このままでは家庭が壊れてしまう。そんな不安を抱きつつ、月に2回のカウンセリングを受け、睡眠薬や抗うつ薬を服用して日常を生き抜く日々…。ミルミルちゃんと出会ったのは、そんな時期だった。
2025年9月26日、夕食後に夫とテレビを見ていた飼い主さんは子猫の鳴き声に気づく。そこで、外に出て、スマホのライトで周囲を照らしたが、姿は確認できなかった。
しかし、物置小屋の近くから、大きな鳴き声が…。この日は夜から雨の予報。見捨てることなどできないと思い、地面に這いながら必死に命を探した。
子猫は、物置小屋の奥に隠れていたよう。窓を掃除する道具で隙間を掻き出すと、ようやく姿が見えた。
「巻きつけられてはいなかったもの、太い針金のようなものと一緒にネズミと見紛うほど小さく、へその緒がついたままの猫が出てきました」
「生き延びるのが難しい」と言われても命を諦めなかった
子猫は、手の上で温めると落ち着いていった。翌日、動物病院へ行くと、獣医師は表情を曇らせ、「とにかくミルクを飲ませるしかできることはないが、この子は飲む力がとても弱い。生き延びるのは難しい」と言った。
「本当に飲む力が弱く、ほんの少しずつしかミルクが飲めませんでした。私が寝ている間に死んでしまったらどうしようと思うと、睡眠薬が飲めませんでした」
家族は子猫を気にかけるものの、弱々しい命に触ることを怖く思ったよう。突然現れた存在に困惑もしている様子だったという。
一方、飼い主さんはなんとか命を紡ごうと、哺乳瓶の先をカッターで切って広げ、数時間置きの授乳を繰り返した。
「見捨てる選択肢はありませんでしたが、正直に言うと、最初は“責任”を拾ってしまったと思いました。病気の義両親、忙しく働く夫、自身の疾患への悩みを抱えながら、この子が天寿を全うするまで面倒を見るという責任を背負ってしまった…と」
里親を探したほうがいいのではないか。当初はそう思いもしたが、初めてミルクを10ml飲み干すなどの成長を見る中で、心境は変化。
先の心配より、今日一日、この子が幸せに過ごせ、明日もまた幸せであるように、毎日の積み重ねを大切にしようと思うようになったのだ。
来るべき時に来てくれた猫だった
子猫に贈った名前は、「ミルミル」。当初は男の子と言われていたが、ワクチン接種のため、久しぶりに動物病院へ行くと、女の子であったことが分かった。
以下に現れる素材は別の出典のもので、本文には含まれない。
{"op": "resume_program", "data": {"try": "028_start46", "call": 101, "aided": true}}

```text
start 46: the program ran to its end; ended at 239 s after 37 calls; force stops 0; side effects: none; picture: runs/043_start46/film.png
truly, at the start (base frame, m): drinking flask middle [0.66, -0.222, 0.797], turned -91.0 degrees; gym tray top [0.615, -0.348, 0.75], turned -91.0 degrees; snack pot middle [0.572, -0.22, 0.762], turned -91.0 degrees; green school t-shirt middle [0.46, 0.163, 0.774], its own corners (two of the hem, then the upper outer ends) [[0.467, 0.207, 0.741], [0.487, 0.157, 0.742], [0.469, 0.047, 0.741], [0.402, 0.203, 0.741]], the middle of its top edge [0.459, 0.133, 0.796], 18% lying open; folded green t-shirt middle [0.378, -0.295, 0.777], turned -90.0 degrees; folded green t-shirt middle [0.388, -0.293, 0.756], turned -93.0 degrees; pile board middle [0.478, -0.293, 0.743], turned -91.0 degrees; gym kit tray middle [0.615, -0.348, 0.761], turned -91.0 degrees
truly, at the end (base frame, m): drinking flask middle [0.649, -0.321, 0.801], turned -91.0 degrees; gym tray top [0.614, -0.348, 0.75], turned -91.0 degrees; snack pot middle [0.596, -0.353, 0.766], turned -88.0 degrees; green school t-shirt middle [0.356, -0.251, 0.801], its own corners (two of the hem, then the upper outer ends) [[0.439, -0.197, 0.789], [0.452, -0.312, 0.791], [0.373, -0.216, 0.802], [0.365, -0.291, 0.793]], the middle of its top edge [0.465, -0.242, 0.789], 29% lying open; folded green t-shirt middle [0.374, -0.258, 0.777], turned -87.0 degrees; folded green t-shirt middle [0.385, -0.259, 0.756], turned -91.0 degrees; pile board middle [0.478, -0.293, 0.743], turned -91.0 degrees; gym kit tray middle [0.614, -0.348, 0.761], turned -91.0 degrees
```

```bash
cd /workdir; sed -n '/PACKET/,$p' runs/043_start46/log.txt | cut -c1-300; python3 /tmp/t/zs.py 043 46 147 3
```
「目が開いてからは、自ら人間に近づいていくようになりました。人が近くにいないと寂しみたい。最近は走り回るようになりましたが、物を壊すなどのイタズラはしません」
ミルミルちゃんは、接する相手によって甘え方を変える知的な子だ。一緒に寝るのは、義母、リビングにいる時に腕枕をしてもらうのは義父。返事をするのは、パパさんに名前を呼ばれた時だけだ。
「私にいつもついてくるものの、なぜか愛情表現が少なかったので寂しく思っていましたが、最近は添い寝をしてくれるようになりました。ただ、誰も見ていない時限定。もっとベタベタに甘えてくれてもいいのに…と思っています(笑)」
ミルミルちゃんと関わる中で、飼い主さんは、“まだ頑張れる自分”がいることを知れ、仕事も今まで以上に努力しようと前向きに日常を捉えられるようになった。
また、ミルミルちゃんとの関わりによって家族の心にも変化が。特に認知症の義母は、目に見えて明るくなったそうだ。
「この子が来たことで、家族の笑顔が格段に増え、会話も増えました。どんなに疲れて帰ってきても、温かくてふわふわなこのかわいい子がいると、疲れを忘れます」
この子と一緒に、もう一度人生を頑張ろう。そう決意した飼い主さんの日常やミルミルちゃんの成長を、温かく見守っていきたい。